Results based solely on the textResults based on text and rating
Review textRatingReview text Rating
Good Product Good Product
5
Good Product Good Product
5
Can’t beat this deal! Great amount of products for the price. A lot of sample sizes but the value on some of the products is insane. Loved trying so many things that I wouldn’t consider normally.
5
Can’t beat this deal! Great amount of products for the price. A lot of sample sizes but the value on some of the products is insane. Loved trying so many things that I wouldn’t consider normally.5
Cheap product Not good
1
Good product Works great5

Ready to deploy? 

Step 7: Install Superlinked server (refer to the server README for the latest instructions)

# Clone the repository
git clone https://github.com/superlinked/superlinked

cd <repo-directory>/server
./tools/init-venv.sh
cd runner
source "$(poetry env info --path)/bin/activate"
cd ..

# Make sure you have your docker engine running and activate the virtual environment
./tools/deploy.py up

Step 8: Connect to your Redis instance (refer to Redis documentation for instructions)

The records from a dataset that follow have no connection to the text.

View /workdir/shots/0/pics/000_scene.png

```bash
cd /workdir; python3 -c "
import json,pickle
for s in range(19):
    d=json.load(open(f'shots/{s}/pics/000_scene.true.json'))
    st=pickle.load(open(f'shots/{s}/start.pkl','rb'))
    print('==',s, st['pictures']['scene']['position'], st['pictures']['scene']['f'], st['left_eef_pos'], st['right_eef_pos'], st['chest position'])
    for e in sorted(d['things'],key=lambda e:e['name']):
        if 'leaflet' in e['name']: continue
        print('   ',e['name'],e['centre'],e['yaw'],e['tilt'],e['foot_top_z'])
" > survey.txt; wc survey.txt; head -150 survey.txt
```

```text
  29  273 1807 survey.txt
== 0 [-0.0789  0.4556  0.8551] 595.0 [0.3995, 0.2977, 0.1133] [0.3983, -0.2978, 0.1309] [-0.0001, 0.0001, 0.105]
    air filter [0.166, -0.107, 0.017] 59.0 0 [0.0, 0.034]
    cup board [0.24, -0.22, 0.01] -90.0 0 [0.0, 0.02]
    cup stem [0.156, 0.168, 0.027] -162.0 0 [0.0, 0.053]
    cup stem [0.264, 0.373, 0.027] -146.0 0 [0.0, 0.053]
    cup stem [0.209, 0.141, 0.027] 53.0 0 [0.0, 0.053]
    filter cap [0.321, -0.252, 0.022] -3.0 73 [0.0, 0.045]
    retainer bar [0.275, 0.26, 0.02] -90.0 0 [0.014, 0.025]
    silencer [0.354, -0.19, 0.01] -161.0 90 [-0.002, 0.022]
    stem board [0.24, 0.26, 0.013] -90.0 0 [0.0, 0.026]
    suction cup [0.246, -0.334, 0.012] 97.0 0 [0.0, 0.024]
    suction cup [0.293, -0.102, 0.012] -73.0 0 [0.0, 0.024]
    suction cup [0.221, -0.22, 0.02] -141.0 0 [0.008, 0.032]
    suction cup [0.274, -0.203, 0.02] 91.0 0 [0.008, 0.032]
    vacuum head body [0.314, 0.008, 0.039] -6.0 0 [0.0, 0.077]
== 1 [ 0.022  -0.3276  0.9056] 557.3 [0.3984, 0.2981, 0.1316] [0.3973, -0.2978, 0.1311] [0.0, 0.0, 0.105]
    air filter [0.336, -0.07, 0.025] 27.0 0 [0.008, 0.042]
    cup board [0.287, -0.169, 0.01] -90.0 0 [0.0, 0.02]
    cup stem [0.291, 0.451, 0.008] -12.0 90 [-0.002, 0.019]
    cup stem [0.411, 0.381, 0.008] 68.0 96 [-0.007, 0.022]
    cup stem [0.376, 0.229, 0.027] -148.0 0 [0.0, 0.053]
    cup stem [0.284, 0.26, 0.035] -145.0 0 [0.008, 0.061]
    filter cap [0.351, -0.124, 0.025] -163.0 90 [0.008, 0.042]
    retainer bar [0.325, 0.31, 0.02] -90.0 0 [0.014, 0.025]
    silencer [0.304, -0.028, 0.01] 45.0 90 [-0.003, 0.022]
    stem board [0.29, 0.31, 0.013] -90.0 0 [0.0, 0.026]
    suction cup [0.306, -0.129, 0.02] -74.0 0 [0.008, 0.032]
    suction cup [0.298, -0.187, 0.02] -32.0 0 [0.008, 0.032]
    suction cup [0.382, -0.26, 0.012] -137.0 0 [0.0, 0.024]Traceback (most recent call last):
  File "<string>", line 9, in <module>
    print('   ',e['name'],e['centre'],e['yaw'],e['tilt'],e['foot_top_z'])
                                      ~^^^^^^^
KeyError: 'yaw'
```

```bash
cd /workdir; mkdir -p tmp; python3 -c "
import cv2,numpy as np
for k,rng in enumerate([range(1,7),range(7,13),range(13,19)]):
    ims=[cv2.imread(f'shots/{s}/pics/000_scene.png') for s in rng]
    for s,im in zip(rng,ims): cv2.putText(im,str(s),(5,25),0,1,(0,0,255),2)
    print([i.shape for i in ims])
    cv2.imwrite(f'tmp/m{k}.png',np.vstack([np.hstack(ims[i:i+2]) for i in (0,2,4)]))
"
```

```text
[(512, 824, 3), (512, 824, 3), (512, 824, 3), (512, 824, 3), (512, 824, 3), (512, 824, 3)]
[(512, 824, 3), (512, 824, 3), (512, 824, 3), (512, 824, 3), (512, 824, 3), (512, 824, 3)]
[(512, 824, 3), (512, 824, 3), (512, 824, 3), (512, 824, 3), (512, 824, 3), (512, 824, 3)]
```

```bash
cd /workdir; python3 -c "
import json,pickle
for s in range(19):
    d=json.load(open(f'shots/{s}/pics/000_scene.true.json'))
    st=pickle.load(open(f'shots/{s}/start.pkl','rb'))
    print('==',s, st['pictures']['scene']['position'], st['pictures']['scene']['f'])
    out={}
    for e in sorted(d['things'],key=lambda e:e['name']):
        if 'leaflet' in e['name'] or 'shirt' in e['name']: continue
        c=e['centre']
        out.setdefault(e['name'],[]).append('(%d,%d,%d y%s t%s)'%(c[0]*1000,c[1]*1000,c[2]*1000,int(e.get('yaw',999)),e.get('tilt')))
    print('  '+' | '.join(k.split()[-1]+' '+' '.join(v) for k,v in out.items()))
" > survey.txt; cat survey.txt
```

from superlinked.framework.dsl.storage.redis_vector_database import RedisVectorDatabase

vector_database = RedisVectorDatabase(
# Your Redis URL without port or any extra fields 
    "<your_redis_host>",
# Port number, which should be an integer
    12315,     
# The params can be found here: https://redis.readthedocs.io/en/stable/connections.html 
    username="<username>",
    password="<password>"
)

Step 9: Configure the Superlinked server – add your configuration from the notebook (Steps 2, 3) and append the deployment setup

# Copy your configuration to app.py
# ...

# Create a data source to bulk load your production data.
config = DataLoaderConfig("https://storage.googleapis.com/superlinked-sample-datasets/amazon_dataset_ext_1000.jsonl", DataFormat.JSON, pandas_read_kwargs={"lines": True, "chunksize": 100})
source = DataLoaderSource(review, config)

executor = RestExecutor(
    # Add your data source 
    sources=[source],
    # Add the indices that contains your configuration 
    indices=[index],
    # Create a REST endpoint for your query.
    queries=[RestQuery(RestDescriptor("naive_query"), naive_query),      
            RestQuery(RestDescriptor("superlinked_query"), superlinked_query)],

    # Connect to Redis 
    vector_database=RedisVectorDatabase()
)

SuperlinkedRegistry.register(executor)

Step 10: Test your deployment

# Trigger the data load 
curl -X POST 'http://localhost:8080/data-loader/review/run'

# Check the status of the loader 
curl -X GET 'http://localhost:8080/data-loader/review/status'

# Send your first query
curl -X POST \
    'http://localhost:8080/api/v1/search/superlinked_query' \
    --header 'Accept: */*' \
    --header 'Content-Type: application/json' \
    --data-raw '{
        "natural_query": "High rated quality products",


        "limit": 10
    }'

Congratulations. You learned how to build your first solution that combines numeric and unstructured data in the same embedding space to deliver high-quality results. We’re excited to see the amazing applications that you’ll build with Superlinked and Redis — don’t hesitate to share your work with us.

Conclusion 

In the words of Ash Vijayakanthan, SVP of Cloud Sales and Partnerships at Redis: “Redis is partnering with Superlinked to make vector databases easier to apply to complex data for use cases like RAG with LLMs and e-commerce recommendation systems”. It’s a partnership that helps enterprises overcome the hurdles of moving from proof-of-concept to production and realize the full potential of their GenAI apps.